Nachdem ich bei meinem Juistaufenthalt im Herbst jeden Tag Handwerker im Haus hatte, genieße ich die Tage zum Jahreswechsel nun doppelt: Die Wohnung ist viel schöner als vorher und ich habe Zeit für lange Strandspaziergänge auf meiner Lieblingsinsel Juist.

Das Schlafzimmer ist nun hell möbliert und es gibt Platz genug, wie man auf den Bildern sehen kann. Auch der Flur ist nun hell und freundlich, es gibt eine Bank und mehr Stellplatz.

Und Juist zeigt sich wieder einmal von seinen besten Seiten: Strahlender Sonnenschein lockte mich an den Strand und natürlich zur Bill. Am Strand gab es gestern und vorgestern viele angespülte Seesterne – die letzten habe ich in meiner Kindheit an der Nordsee gesehen! Und gestern hätte man Wellhornschnecken eimerweise am Strand einsammeln können, so viele gab es. Am Spülsaum war viel zu finden – nur Bernstein war für mich wieder nicht dabei – den finden immer nur die anderen…

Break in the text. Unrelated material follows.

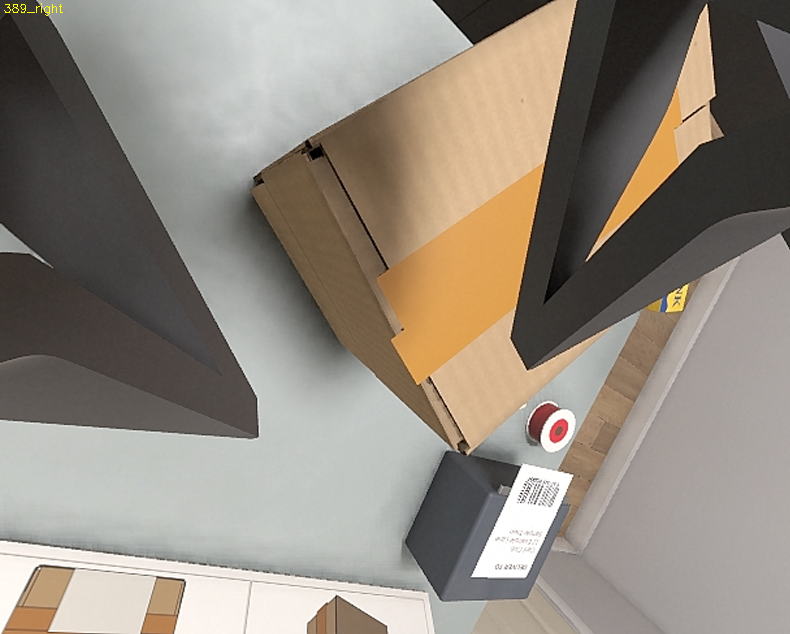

Heute am Altjahrsabend ist der Himmel wolkenverhangen. Aber wie alle Nordseefans wissen: Jedes Wetter hat hier seinen Reiz! Im Familien- und Freundeskreis verabschieden wir dieses Jahr dann beim Silvesterfeuerwerk auf der Aussichtsplattform am Kurhaus. Ich wünsche allen Juistfans und denen, die es werden wollen, ein gutes, gesegnetes Jahr 2017!

 

 

In diesem Winter hatten wir in Norddeutschland mal wieder kaum Schnee, aber nun, so kurz vor Schluss, wo die Tage schon länger werden und man nicht mehr im Dunkeln zur Arbeit fahren muss, hat uns noch die Grippe ereilt. Ja, die „echte“ Grippe: nun kennen auch wir den Unterschied zwischen Erkältung und Grippe und haben auf diese Weise noch einmal bestätigt bekommen, dass wirklich Winter war. „Kinder, Ihr müsst nach Juist!“, hätte meine Mutter in dieser Situation gesagt. Ja, einmal richtig durchpusten lassen, eine doppelte Portion Sonne tanken und den Vitamin-D-Spiegel wieder hochfahren und bei langen Strandspaziergängen und schönsten Tee-Pausen den Akku wieder auffüllen. – Ein paar Tage müssen wir uns noch gedulden, aber gleich nach Ostern geht´s endlich auf die Insel, unser Töwerland Juist!